Philly couldn’t make Mr. Nelson feel better by telling, but knew something else that would work just as good. From his overstuffed book sack he pulled a wrapped gift, “I knowed you said you was too cool for Christmas, but I got this for you anyway,” he said handing it to Mr. Nelson.

“Thanks Philly,” he said fighting tears.

“Don’t cry Mr. Nelson,” Philly said thinking about how he taught himself to stop while taking the wooden spoon.

“Philly, I would like for you to meet someone.”


“His name is Benny. C’mon now.”

The two walked together towards the door. Mark holding his gift, and Philly holding his drawing. Mark was glad to see that the cops were no longer present as they exited the classroom.

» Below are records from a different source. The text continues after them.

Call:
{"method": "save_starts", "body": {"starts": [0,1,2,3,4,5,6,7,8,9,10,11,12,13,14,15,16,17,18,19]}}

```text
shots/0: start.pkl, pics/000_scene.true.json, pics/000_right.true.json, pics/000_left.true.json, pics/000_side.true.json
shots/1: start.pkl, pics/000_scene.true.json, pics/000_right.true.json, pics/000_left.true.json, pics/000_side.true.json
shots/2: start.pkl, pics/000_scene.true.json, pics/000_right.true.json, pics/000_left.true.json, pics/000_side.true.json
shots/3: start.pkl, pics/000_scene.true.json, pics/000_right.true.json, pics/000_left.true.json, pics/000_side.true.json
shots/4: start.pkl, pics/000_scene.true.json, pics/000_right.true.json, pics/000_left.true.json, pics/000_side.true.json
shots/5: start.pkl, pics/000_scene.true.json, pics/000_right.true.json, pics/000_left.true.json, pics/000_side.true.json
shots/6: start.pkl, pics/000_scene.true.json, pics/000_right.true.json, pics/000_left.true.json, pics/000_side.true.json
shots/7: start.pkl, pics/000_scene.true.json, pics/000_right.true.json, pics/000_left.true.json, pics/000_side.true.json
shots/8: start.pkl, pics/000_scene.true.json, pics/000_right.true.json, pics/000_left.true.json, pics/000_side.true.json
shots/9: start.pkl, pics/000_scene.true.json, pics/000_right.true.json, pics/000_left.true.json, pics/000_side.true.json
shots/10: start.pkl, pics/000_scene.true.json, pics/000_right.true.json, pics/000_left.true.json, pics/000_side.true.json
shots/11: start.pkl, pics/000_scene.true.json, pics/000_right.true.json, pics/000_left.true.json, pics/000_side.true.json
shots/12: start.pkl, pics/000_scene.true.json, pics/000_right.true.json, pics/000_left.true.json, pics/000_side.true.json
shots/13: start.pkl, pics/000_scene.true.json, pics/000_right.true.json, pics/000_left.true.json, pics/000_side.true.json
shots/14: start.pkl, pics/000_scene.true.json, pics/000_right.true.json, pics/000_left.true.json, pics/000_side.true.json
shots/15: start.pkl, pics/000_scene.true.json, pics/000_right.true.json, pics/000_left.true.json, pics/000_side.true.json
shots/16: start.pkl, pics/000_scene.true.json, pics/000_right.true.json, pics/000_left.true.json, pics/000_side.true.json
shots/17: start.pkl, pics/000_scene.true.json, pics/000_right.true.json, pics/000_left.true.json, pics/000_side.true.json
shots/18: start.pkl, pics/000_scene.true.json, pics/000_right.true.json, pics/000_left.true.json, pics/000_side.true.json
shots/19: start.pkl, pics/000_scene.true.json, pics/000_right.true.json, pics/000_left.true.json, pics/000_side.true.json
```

A smiling Bernard Finestein introduced himself, and asked Mark, “Do you mind grabbing Philly’s stuff right quick while the two of us get more acquainted?”

“Oh, besides my new bike, I do not have any more stuff.”

Mark had just seen that Philly’s book sack was stuffed, but said nothing. Perhaps whatever he had in there he no longer needed. Maybe he knew where he was going.

Mark left the two and went back in his classroom. He passed by Philly’s desk on the way to his own, and saw Philly’s book sack was on the floor and left open. To Mark, it looked like some more gifts were stuffed in there.

He pulled out the present on top. It was a box about a foot long and four inches wide. Its tag read: To Matthew. The next gift was bigger than the first and not as heavy. Its bulk completely filled the big pouch on Philly’s book sack. Its tag read: To Tommy.

Mark regarded the gift that Philly handed him, and unwrapped it. It was a NASA space shuttle painted red, white, and blue, with bald eagle sticker decals. He began to cry. He looked at the other two gifts, and knew immediately what they were.

If you know anything about Mark Nelson, you know he likes his pockets big and his vests gold, he thought. Seeing those gifts Mark had no doubt, Phillip Suchie had gotten Matthew the White Ranger with the Gold Vest, and he had gotten Tommy the Dallas Cowboys Starter Jacket.

Gotta be the pullover, Mark thought to himself as he mindlessly fingered the loops in his pants where his belt had been. In the hall outside, Philly was asking himself, “Finestein? Finestein? Now, where have I heard that name before?”